The Idaho Board of Land Commissioners is made up of Idaho’s governor, secretary of state, attorney general, superintendent of public instruction and state controller. The board’s job is to provide direction to the Idaho Department of Lands for managing more than 2.5 million acres of state endowment lands in Idaho.

One of the issues now is that many seasonal firefighters have returned to school, Miller told the land board.

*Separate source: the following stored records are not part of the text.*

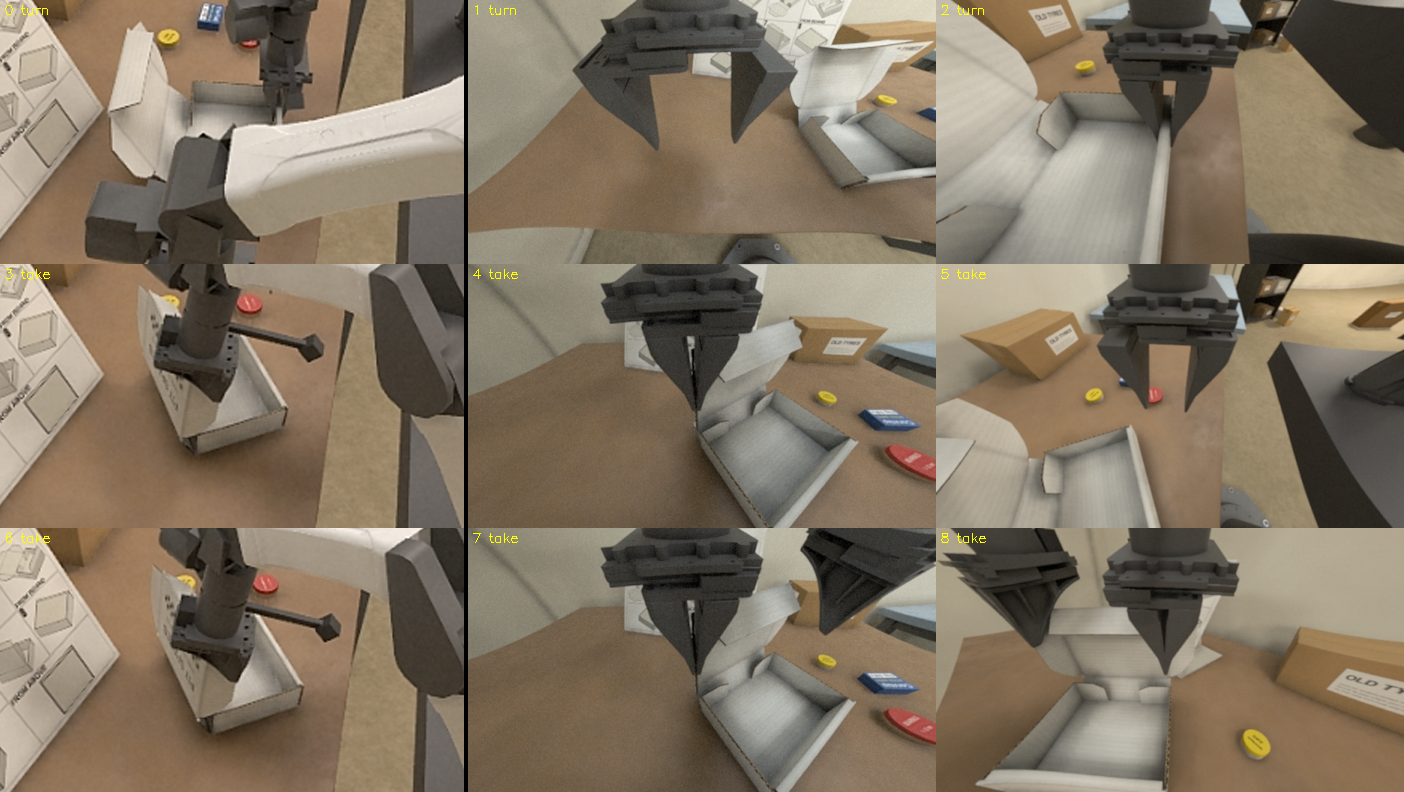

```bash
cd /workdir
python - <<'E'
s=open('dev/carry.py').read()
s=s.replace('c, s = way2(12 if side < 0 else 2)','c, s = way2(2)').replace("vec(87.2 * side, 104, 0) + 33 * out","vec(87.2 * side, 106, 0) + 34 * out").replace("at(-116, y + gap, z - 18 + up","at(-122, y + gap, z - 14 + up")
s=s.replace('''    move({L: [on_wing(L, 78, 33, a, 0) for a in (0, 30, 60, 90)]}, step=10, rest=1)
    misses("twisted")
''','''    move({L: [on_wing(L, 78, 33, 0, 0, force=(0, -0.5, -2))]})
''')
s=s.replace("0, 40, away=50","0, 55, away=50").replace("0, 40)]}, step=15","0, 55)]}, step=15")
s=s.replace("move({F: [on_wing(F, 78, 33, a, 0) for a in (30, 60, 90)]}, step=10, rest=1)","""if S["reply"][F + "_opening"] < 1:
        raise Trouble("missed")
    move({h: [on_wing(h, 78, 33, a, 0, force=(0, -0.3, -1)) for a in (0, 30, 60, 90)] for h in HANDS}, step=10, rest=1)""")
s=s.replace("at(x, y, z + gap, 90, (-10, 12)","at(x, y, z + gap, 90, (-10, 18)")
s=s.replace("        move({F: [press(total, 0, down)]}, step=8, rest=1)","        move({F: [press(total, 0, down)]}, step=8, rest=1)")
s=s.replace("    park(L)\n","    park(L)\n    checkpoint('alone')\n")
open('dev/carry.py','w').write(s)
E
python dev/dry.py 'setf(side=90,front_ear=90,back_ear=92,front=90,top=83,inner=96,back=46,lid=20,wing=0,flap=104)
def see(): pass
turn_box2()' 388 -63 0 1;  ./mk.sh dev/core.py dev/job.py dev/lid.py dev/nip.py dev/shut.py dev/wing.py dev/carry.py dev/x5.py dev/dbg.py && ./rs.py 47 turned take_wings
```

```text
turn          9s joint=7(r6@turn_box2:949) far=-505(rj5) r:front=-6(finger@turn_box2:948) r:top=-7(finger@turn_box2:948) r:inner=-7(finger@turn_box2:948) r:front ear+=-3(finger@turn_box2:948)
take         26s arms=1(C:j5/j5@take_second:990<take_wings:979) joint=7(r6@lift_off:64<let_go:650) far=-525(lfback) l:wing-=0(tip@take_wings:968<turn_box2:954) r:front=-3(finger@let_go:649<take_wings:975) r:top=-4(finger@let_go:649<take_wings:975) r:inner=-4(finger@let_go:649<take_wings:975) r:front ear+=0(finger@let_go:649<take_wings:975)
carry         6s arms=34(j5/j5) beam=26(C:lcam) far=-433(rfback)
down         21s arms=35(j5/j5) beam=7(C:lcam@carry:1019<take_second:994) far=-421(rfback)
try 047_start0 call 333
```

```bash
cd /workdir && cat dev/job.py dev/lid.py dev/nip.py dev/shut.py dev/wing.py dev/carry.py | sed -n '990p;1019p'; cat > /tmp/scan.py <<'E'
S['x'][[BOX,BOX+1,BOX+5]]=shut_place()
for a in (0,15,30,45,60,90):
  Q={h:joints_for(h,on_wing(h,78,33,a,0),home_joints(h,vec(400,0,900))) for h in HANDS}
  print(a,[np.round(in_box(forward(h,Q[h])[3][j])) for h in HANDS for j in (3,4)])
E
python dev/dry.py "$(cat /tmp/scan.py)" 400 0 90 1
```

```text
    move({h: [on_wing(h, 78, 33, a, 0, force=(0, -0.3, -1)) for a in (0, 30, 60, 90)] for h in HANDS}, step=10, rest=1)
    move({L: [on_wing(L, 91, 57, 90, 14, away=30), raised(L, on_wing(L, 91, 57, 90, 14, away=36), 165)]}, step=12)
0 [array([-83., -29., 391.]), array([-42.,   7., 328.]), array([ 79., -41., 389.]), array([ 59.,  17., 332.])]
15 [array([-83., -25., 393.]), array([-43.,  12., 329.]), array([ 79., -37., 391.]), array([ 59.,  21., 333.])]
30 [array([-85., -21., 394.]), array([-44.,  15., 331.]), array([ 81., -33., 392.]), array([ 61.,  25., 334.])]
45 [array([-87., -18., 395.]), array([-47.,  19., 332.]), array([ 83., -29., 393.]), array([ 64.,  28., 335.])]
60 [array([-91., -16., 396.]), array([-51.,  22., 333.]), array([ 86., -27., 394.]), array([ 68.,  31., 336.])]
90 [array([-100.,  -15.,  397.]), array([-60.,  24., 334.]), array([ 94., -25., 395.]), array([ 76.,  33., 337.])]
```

Firefighters are sometimes college students who take on wildland firefighting as a summer job. 

On state lands managed by the Idaho Department of Lands, the state has been turning to some non fire staff to help pitch in with fire suppression efforts when they can, he said. 

“Resources have been stretched thin, but we are now getting some relief with cooler temperatures and some scattered precipitation,” Miller said. “High fire danger still remains in many parts of the state, but shortening days and improved conditions are assisting our firefighting efforts.”

The largest fire in Idaho this year is the Moose Fire, which is located on the Salmon-Challis National Forest just outside Stanley and has burned more than 130,000 acres since July 17. The fire was human-caused, according to the National Wildfire Coordinating Group’s Incident Information System report. As of Tuesday, fire officials reported that 51% of the perimeter of the Moose Fire was contained. However, they did not expect to have the fire fully contained until Oct. 31.

On Tuesday, the Boise-based National Interagency Fire Center reported that there are 38 large wildfires burning in Idaho, the most in the country. Officials with the fire center reported there were also 27 large fires burning in Montana, 13 large fires in Washington and six large fires in both California and Oregon.